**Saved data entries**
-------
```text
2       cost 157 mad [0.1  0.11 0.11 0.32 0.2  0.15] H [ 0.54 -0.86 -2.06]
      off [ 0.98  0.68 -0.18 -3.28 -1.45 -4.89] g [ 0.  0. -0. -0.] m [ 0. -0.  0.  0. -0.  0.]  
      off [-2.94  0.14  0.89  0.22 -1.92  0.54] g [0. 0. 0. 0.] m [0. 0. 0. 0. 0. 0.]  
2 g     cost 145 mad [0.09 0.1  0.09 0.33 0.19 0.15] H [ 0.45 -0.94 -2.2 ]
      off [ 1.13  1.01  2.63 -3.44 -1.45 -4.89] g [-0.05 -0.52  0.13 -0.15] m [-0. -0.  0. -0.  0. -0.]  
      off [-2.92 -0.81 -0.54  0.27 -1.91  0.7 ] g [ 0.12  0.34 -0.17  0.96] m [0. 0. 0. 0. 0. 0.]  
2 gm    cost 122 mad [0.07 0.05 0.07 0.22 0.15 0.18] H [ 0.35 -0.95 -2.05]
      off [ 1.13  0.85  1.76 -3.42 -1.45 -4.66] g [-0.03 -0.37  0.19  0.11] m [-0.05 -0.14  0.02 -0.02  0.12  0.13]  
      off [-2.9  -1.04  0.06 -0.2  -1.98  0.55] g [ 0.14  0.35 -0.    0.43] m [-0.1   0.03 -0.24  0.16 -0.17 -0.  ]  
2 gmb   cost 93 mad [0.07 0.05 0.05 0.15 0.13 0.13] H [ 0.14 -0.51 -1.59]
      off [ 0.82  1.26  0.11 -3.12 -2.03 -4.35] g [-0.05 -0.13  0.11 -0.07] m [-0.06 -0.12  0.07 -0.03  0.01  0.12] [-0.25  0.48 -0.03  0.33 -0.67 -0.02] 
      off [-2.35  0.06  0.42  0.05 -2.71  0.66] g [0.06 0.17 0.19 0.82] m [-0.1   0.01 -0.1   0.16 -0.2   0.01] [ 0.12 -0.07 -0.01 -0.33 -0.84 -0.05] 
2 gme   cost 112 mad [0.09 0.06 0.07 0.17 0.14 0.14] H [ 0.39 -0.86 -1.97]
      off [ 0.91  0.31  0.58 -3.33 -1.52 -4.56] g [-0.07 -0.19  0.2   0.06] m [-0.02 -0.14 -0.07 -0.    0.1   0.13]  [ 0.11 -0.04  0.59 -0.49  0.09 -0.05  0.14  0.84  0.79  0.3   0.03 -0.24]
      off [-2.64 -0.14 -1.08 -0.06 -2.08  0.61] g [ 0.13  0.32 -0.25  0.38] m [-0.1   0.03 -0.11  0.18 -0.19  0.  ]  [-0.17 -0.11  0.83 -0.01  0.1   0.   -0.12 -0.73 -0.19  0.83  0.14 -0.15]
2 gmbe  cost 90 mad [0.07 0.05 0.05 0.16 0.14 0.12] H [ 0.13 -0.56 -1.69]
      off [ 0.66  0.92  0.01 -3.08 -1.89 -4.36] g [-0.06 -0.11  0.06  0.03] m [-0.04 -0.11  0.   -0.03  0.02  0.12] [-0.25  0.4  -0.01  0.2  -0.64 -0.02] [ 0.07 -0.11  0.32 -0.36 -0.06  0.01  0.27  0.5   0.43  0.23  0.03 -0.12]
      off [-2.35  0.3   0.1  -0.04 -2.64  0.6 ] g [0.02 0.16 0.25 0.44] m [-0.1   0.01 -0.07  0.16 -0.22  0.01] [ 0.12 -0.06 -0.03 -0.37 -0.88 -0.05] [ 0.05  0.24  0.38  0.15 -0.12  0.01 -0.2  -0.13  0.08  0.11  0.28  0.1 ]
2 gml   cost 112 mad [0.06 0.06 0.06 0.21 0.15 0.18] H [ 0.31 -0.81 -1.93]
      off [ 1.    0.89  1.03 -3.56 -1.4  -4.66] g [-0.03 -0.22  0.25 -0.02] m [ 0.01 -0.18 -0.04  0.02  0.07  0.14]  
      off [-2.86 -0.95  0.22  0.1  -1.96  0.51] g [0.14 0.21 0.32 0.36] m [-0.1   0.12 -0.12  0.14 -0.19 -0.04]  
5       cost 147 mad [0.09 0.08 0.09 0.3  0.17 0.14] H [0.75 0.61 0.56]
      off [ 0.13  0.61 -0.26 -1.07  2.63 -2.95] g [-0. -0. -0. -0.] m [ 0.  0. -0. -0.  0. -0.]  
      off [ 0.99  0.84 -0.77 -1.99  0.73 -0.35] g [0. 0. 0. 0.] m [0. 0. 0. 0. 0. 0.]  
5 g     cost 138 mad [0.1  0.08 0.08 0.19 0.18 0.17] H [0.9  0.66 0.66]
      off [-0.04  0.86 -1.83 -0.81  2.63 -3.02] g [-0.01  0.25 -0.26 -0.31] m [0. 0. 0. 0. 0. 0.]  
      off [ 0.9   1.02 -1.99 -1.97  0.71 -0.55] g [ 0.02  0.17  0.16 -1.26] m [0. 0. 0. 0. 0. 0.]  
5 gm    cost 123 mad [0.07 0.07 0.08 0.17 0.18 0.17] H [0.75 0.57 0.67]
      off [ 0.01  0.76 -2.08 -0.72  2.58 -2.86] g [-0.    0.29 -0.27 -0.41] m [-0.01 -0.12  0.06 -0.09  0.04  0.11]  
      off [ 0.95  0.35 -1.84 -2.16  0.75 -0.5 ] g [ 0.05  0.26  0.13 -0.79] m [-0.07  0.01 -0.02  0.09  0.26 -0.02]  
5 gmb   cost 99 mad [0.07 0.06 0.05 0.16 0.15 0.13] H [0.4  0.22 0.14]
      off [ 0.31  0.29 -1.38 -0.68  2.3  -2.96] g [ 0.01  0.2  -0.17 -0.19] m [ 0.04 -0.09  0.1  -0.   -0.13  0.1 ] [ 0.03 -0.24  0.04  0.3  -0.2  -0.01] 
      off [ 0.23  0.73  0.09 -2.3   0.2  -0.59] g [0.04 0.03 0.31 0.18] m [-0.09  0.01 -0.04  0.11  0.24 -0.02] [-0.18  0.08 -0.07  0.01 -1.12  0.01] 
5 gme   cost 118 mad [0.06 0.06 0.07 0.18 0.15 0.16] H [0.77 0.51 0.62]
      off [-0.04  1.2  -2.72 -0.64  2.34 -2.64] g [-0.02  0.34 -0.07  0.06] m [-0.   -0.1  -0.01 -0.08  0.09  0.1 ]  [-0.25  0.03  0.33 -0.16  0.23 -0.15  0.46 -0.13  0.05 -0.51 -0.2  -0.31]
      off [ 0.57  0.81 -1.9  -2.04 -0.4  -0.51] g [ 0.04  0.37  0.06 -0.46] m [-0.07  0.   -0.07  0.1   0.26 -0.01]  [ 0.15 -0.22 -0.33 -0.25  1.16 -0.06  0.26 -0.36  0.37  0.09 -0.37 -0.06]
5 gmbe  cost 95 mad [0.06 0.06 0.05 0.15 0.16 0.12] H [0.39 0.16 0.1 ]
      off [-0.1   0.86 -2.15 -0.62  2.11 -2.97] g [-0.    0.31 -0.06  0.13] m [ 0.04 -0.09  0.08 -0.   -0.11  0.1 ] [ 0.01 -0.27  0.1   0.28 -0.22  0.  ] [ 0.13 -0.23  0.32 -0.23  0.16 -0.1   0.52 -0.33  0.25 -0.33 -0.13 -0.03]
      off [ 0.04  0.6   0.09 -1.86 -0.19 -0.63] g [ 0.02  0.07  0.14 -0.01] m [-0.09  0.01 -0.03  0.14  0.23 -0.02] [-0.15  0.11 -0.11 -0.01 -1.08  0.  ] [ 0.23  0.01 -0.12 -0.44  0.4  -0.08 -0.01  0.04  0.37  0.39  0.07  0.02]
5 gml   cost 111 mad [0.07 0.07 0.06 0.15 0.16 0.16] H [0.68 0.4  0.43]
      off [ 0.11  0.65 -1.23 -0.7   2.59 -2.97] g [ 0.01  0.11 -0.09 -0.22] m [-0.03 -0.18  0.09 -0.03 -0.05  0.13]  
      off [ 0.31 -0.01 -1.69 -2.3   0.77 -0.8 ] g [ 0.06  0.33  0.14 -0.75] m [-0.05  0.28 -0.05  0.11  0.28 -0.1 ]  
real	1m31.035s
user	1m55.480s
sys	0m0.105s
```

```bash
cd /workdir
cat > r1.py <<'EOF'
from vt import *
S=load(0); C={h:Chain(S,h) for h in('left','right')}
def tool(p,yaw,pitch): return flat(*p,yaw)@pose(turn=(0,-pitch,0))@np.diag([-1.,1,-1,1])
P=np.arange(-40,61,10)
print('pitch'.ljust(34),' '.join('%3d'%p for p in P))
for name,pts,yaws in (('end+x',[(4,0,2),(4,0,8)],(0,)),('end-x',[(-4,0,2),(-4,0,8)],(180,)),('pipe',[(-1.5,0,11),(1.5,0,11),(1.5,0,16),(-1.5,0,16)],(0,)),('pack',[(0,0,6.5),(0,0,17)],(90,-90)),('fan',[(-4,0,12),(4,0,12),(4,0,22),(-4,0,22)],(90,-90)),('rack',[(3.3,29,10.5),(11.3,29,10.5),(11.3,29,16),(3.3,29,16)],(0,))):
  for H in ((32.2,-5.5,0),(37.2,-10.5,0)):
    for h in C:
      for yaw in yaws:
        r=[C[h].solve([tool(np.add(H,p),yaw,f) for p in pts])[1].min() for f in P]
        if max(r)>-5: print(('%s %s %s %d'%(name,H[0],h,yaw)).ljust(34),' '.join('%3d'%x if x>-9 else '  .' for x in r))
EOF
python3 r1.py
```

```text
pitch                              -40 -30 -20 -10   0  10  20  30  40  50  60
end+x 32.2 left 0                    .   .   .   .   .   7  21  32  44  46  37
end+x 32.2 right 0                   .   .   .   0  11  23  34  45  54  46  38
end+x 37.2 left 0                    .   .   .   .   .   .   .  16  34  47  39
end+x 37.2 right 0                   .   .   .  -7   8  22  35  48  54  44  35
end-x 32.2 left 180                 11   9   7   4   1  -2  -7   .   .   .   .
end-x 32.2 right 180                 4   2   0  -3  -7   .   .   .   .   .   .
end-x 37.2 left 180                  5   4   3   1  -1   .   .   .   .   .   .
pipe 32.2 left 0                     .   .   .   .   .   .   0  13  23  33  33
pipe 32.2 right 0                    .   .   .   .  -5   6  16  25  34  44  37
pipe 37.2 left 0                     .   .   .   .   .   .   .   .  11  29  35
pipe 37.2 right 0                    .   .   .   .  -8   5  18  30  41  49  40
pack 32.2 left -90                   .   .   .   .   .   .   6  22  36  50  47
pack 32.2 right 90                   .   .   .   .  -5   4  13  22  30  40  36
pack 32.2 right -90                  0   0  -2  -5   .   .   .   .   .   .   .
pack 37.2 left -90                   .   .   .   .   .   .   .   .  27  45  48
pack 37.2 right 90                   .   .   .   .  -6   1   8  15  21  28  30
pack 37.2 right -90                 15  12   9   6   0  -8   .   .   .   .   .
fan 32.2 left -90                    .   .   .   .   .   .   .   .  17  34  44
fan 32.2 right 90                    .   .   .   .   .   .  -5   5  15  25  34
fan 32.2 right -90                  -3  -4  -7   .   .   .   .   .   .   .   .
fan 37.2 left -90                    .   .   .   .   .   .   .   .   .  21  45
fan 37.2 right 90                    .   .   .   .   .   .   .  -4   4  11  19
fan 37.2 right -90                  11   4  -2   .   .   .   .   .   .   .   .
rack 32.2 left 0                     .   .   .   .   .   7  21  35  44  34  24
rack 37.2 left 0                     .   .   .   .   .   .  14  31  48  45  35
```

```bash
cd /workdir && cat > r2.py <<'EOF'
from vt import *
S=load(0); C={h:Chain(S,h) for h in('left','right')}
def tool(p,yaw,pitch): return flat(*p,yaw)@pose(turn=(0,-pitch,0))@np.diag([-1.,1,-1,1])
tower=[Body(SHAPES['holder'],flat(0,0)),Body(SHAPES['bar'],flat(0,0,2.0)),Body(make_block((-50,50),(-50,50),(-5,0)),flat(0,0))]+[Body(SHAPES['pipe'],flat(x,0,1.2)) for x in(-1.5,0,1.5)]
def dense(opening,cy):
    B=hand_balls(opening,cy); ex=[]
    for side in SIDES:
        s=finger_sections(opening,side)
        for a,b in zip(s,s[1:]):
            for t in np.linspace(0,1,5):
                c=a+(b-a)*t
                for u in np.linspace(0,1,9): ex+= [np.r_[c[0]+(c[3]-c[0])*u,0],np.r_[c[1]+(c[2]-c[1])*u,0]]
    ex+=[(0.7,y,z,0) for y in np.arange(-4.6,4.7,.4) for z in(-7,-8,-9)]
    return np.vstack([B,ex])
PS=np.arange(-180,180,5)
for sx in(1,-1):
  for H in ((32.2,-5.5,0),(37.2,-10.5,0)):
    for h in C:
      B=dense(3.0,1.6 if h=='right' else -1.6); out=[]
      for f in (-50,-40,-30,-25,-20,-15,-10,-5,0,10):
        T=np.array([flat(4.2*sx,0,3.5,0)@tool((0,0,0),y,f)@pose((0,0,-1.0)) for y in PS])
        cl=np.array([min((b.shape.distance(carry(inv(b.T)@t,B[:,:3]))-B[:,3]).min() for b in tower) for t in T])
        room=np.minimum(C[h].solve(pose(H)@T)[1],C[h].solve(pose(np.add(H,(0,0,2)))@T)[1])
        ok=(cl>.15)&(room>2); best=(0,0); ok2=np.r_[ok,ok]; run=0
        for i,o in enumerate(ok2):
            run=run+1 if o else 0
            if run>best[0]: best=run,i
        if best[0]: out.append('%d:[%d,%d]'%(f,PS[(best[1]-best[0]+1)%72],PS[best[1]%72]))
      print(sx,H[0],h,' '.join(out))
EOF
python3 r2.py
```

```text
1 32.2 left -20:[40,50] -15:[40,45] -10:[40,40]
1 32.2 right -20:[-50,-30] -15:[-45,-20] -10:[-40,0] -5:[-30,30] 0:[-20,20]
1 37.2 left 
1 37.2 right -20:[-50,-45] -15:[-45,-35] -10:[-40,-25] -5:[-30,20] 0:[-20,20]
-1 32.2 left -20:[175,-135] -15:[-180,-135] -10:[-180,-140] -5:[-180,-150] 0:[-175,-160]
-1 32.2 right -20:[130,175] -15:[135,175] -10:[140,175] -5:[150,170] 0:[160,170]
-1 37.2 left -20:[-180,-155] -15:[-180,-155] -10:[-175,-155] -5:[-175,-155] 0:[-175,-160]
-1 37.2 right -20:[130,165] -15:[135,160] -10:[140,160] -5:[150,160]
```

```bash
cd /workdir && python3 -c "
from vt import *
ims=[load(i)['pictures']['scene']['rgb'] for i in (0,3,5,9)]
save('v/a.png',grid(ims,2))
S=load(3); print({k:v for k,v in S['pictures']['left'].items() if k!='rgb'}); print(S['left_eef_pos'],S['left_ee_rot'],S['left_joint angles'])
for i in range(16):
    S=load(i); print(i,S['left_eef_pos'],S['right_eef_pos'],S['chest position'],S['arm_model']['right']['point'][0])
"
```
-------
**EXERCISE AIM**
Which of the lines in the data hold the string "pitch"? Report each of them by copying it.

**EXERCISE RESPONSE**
def tool(p,yaw,pitch): return flat(*p,yaw)@pose(turn=(0,-pitch,0))@np.diag([-1.,1,-1,1])
print('pitch'.ljust(34),' '.join('%3d'%p for p in P))
pitch                              -40 -30 -20 -10   0  10  20  30  40  50  60
def tool(p,yaw,pitch): return flat(*p,yaw)@pose(turn=(0,-pitch,0))@np.diag([-1.,1,-1,1])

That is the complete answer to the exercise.